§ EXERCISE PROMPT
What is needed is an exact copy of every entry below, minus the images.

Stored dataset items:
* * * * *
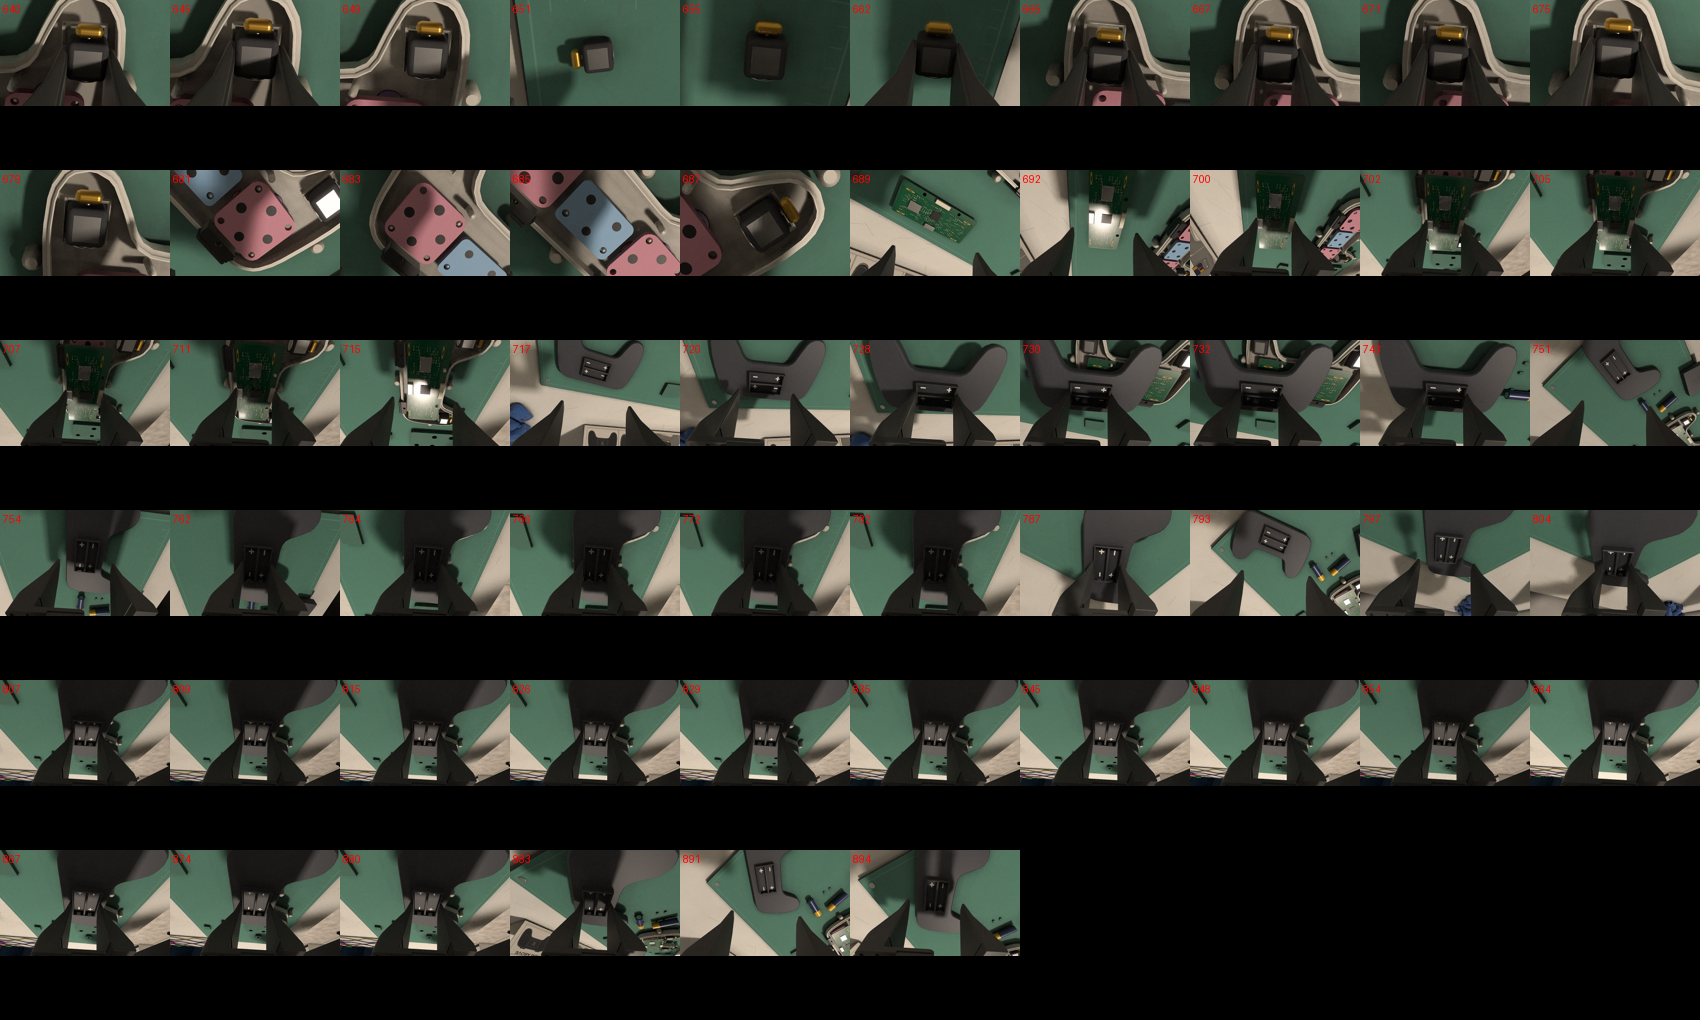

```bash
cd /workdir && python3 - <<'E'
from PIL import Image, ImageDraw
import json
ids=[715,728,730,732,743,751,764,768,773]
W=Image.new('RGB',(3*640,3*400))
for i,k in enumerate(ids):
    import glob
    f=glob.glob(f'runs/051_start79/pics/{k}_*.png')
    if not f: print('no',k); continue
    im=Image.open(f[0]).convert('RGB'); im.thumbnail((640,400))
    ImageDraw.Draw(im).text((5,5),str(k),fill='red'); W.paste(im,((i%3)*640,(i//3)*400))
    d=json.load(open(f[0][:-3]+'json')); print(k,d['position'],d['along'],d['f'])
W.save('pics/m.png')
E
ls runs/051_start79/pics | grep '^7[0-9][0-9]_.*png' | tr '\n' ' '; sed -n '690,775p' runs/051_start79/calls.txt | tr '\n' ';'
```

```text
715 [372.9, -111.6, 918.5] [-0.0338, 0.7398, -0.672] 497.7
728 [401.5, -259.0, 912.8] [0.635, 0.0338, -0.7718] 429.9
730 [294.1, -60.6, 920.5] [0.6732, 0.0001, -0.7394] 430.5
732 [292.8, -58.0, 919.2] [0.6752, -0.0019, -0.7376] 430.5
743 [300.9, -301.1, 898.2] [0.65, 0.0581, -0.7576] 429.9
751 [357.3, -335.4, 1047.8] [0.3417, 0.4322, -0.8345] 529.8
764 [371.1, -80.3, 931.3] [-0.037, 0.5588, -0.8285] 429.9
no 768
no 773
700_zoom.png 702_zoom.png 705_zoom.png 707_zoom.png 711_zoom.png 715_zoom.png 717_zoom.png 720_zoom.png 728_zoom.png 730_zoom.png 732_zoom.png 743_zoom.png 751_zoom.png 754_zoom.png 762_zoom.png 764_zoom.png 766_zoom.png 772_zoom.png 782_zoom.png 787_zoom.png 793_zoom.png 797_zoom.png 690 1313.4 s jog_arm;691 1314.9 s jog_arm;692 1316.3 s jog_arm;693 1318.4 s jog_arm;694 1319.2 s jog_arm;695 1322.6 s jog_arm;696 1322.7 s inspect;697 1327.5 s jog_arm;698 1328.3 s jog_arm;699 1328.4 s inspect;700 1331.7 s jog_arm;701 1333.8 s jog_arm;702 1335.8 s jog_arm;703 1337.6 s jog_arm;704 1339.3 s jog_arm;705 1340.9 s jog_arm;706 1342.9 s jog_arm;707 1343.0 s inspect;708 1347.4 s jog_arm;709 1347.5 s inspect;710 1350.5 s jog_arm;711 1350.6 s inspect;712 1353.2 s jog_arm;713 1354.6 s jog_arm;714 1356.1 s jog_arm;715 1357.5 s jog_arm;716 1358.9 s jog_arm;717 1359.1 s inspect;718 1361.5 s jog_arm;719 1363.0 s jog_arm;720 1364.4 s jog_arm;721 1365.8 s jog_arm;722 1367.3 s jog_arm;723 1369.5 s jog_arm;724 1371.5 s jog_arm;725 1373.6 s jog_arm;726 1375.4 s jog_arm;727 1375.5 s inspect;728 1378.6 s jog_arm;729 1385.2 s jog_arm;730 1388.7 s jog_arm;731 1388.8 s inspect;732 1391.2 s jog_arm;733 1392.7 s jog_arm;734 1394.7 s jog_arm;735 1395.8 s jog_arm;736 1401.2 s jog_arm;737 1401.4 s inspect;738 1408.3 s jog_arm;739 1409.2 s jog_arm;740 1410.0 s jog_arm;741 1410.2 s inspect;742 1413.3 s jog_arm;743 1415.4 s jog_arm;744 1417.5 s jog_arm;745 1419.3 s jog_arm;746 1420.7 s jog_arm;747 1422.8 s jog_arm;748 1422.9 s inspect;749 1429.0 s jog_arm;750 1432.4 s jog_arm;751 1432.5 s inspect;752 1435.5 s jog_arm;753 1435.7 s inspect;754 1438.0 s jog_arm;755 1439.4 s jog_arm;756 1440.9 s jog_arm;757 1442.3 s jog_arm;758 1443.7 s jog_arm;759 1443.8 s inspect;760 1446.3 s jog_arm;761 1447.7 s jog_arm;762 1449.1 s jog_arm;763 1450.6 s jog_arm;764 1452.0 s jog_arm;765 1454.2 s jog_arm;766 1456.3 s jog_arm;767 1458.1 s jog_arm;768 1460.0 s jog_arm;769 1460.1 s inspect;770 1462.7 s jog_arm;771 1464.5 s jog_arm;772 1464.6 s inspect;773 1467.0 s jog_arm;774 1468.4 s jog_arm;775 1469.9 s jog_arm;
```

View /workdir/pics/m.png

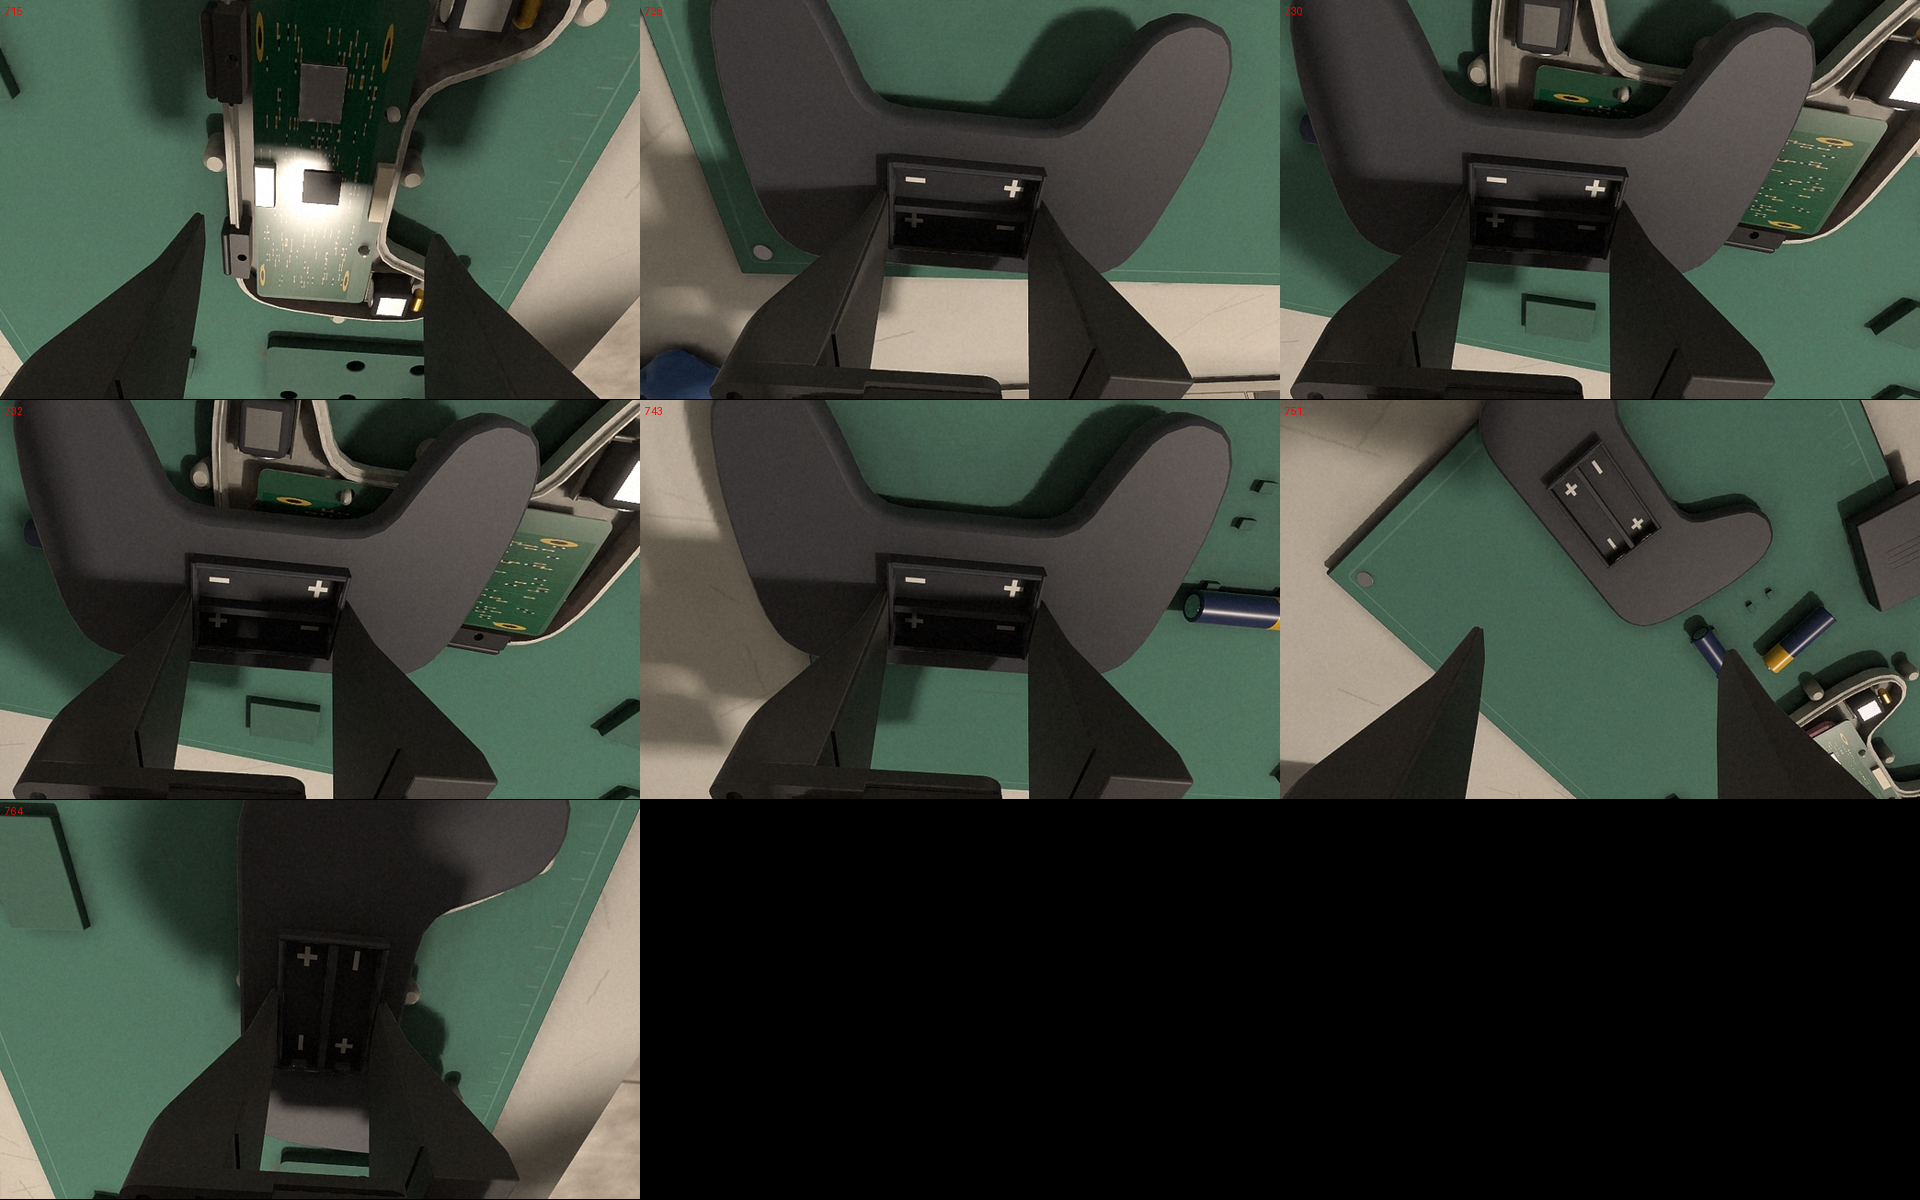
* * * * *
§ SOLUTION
```bash
cd /workdir && python3 - <<'E'
from PIL import Image, ImageDraw
import json
ids=[715,728,730,732,743,751,764,768,773]
W=Image.new('RGB',(3*640,3*400))
for i,k in enumerate(ids):
    import glob
    f=glob.glob(f'runs/051_start79/pics/{k}_*.png')
    if not f: print('no',k); continue
    im=Image.open(f[0]).convert('RGB'); im.thumbnail((640,400))
    ImageDraw.Draw(im).text((5,5),str(k),fill='red'); W.paste(im,((i%3)*640,(i//3)*400))
    d=json.load(open(f[0][:-3]+'json')); print(k,d['position'],d['along'],d['f'])
W.save('pics/m.png')
E
ls runs/051_start79/pics | grep '^7[0-9][0-9]_.*png' | tr '\n' ' '; sed -n '690,775p' runs/051_start79/calls.txt | tr '\n' ';'
```

```text
715 [372.9, -111.6, 918.5] [-0.0338, 0.7398, -0.672] 497.7
728 [401.5, -259.0, 912.8] [0.635, 0.0338, -0.7718] 429.9
730 [294.1, -60.6, 920.5] [0.6732, 0.0001, -0.7394] 430.5
732 [292.8, -58.0, 919.2] [0.6752, -0.0019, -0.7376] 430.5
743 [300.9, -301.1, 898.2] [0.65, 0.0581, -0.7576] 429.9
751 [357.3, -335.4, 1047.8] [0.3417, 0.4322, -0.8345] 529.8
764 [371.1, -80.3, 931.3] [-0.037, 0.5588, -0.8285] 429.9
no 768
no 773
700_zoom.png 702_zoom.png 705_zoom.png 707_zoom.png 711_zoom.png 715_zoom.png 717_zoom.png 720_zoom.png 728_zoom.png 730_zoom.png 732_zoom.png 743_zoom.png 751_zoom.png 754_zoom.png 762_zoom.png 764_zoom.png 766_zoom.png 772_zoom.png 782_zoom.png 787_zoom.png 793_zoom.png 797_zoom.png 690 1313.4 s jog_arm;691 1314.9 s jog_arm;692 1316.3 s jog_arm;693 1318.4 s jog_arm;694 1319.2 s jog_arm;695 1322.6 s jog_arm;696 1322.7 s inspect;697 1327.5 s jog_arm;698 1328.3 s jog_arm;699 1328.4 s inspect;700 1331.7 s jog_arm;701 1333.8 s jog_arm;702 1335.8 s jog_arm;703 1337.6 s jog_arm;704 1339.3 s jog_arm;705 1340.9 s jog_arm;706 1342.9 s jog_arm;707 1343.0 s inspect;708 1347.4 s jog_arm;709 1347.5 s inspect;710 1350.5 s jog_arm;711 1350.6 s inspect;712 1353.2 s jog_arm;713 1354.6 s jog_arm;714 1356.1 s jog_arm;715 1357.5 s jog_arm;716 1358.9 s jog_arm;717 1359.1 s inspect;718 1361.5 s jog_arm;719 1363.0 s jog_arm;720 1364.4 s jog_arm;721 1365.8 s jog_arm;722 1367.3 s jog_arm;723 1369.5 s jog_arm;724 1371.5 s jog_arm;725 1373.6 s jog_arm;726 1375.4 s jog_arm;727 1375.5 s inspect;728 1378.6 s jog_arm;729 1385.2 s jog_arm;730 1388.7 s jog_arm;731 1388.8 s inspect;732 1391.2 s jog_arm;733 1392.7 s jog_arm;734 1394.7 s jog_arm;735 1395.8 s jog_arm;736 1401.2 s jog_arm;737 1401.4 s inspect;738 1408.3 s jog_arm;739 1409.2 s jog_arm;740 1410.0 s jog_arm;741 1410.2 s inspect;742 1413.3 s jog_arm;743 1415.4 s jog_arm;744 1417.5 s jog_arm;745 1419.3 s jog_arm;746 1420.7 s jog_arm;747 1422.8 s jog_arm;748 1422.9 s inspect;749 1429.0 s jog_arm;750 1432.4 s jog_arm;751 1432.5 s inspect;752 1435.5 s jog_arm;753 1435.7 s inspect;754 1438.0 s jog_arm;755 1439.4 s jog_arm;756 1440.9 s jog_arm;757 1442.3 s jog_arm;758 1443.7 s jog_arm;759 1443.8 s inspect;760 1446.3 s jog_arm;761 1447.7 s jog_arm;762 1449.1 s jog_arm;763 1450.6 s jog_arm;764 1452.0 s jog_arm;765 1454.2 s jog_arm;766 1456.3 s jog_arm;767 1458.1 s jog_arm;768 1460.0 s jog_arm;769 1460.1 s inspect;770 1462.7 s jog_arm;771 1464.5 s jog_arm;772 1464.6 s inspect;773 1467.0 s jog_arm;774 1468.4 s jog_arm;775 1469.9 s jog_arm;
```

View /workdir/pics/m.png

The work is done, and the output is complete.